Piltdown Man… not!
I enjoy plugging prehistoric animals–mammals more than dinosaurs–into my Bell Mountain books. It’s just plain fun.
However, I’ve avoided the slight temptation to ring in prehistoric critters that have turned out to be deliberately faked fossils (https://www.popularmechanics.com/science/archaeology/g3051/fake-fossils/).
The most famous fossil fraud is, of course, Piltdown Man. Discovered in Britain in 1912 and ballyhooed as the Missing Link between apes and man, Piltdown Man took England’s scientific establishment by storm–although scientists elsewhere had their doubts. The fraud was not exposed until 1953… after appearing in textbooks all over the world.
More recently, China produced “Archaeoraptor,” supposedly a flying dinosaur. That one turned out to have been manufactured by Chinese peasants using parts from other fossils.
And from Russia we got “Alyoshenka,” supposedly the fossil remains of an extraterrestrial UFO voyager stranded on the earth.
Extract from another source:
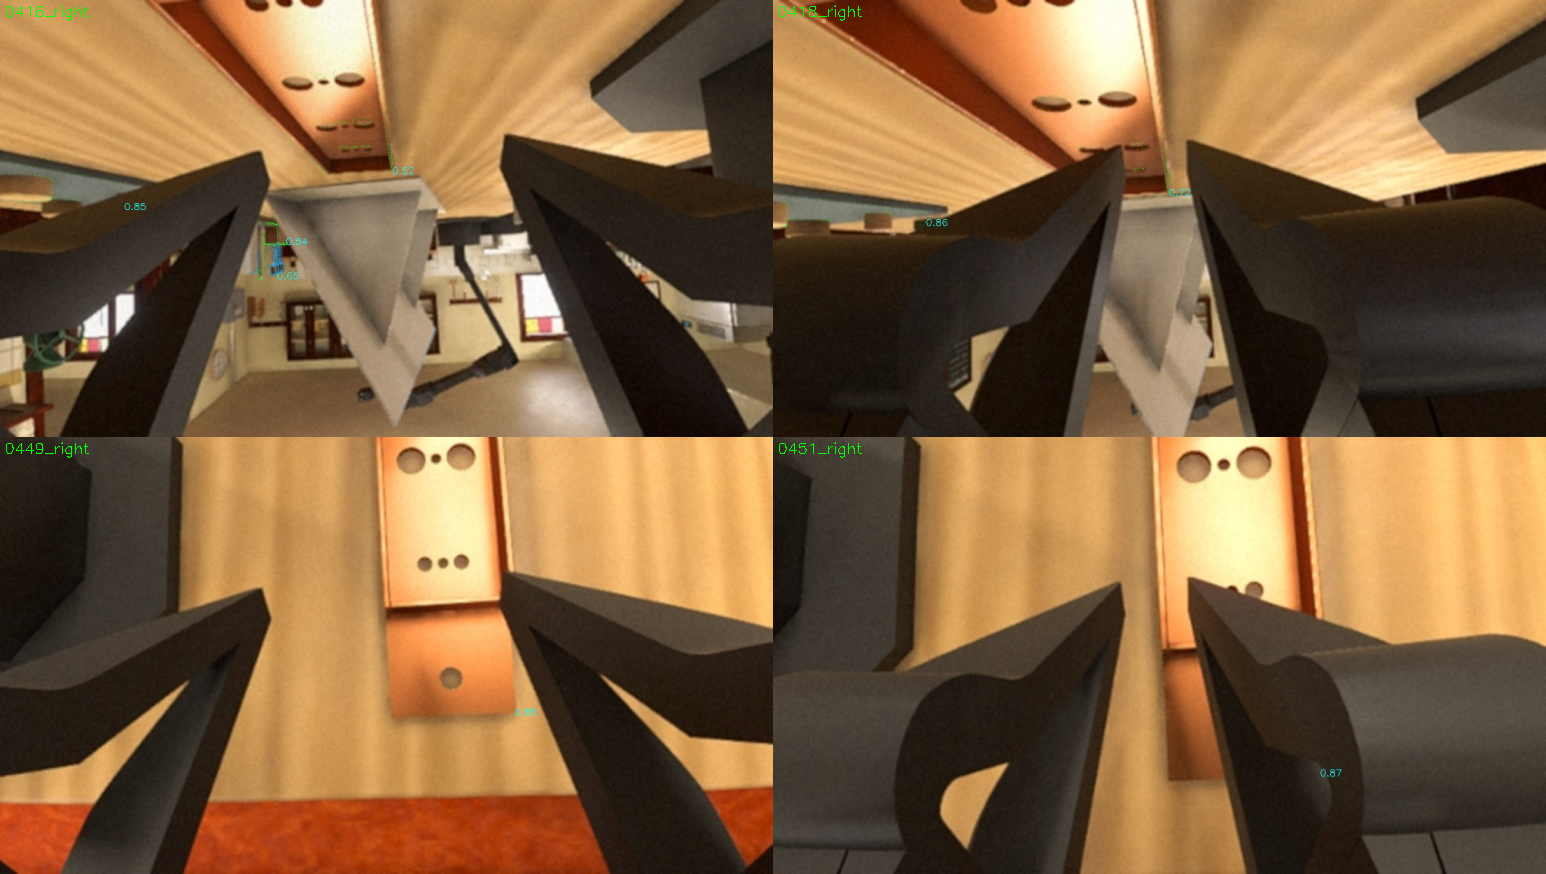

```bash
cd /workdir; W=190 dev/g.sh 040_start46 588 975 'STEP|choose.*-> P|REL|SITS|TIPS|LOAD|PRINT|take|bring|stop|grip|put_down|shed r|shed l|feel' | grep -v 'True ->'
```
It’s hard to see how this could have fooled anyone.
I’m not counting honest scientific mistakes, like “Nebraska Man,” based on the tooth of a prehistoric pig, or confusing, possibly fake, but just possibly real, examples like the super-dinosaur “Amphicoelias,” whose briefly famous nine-foot leg bone somehow got lost and can’t be studied anymore.
We shouldn’t be surprised that fraud exists within the sciences: people are people, and people are sinners.
So don’t hold your breath waiting for Piltdown Man or the Cardiff Giant to be guest starring in any of my stories.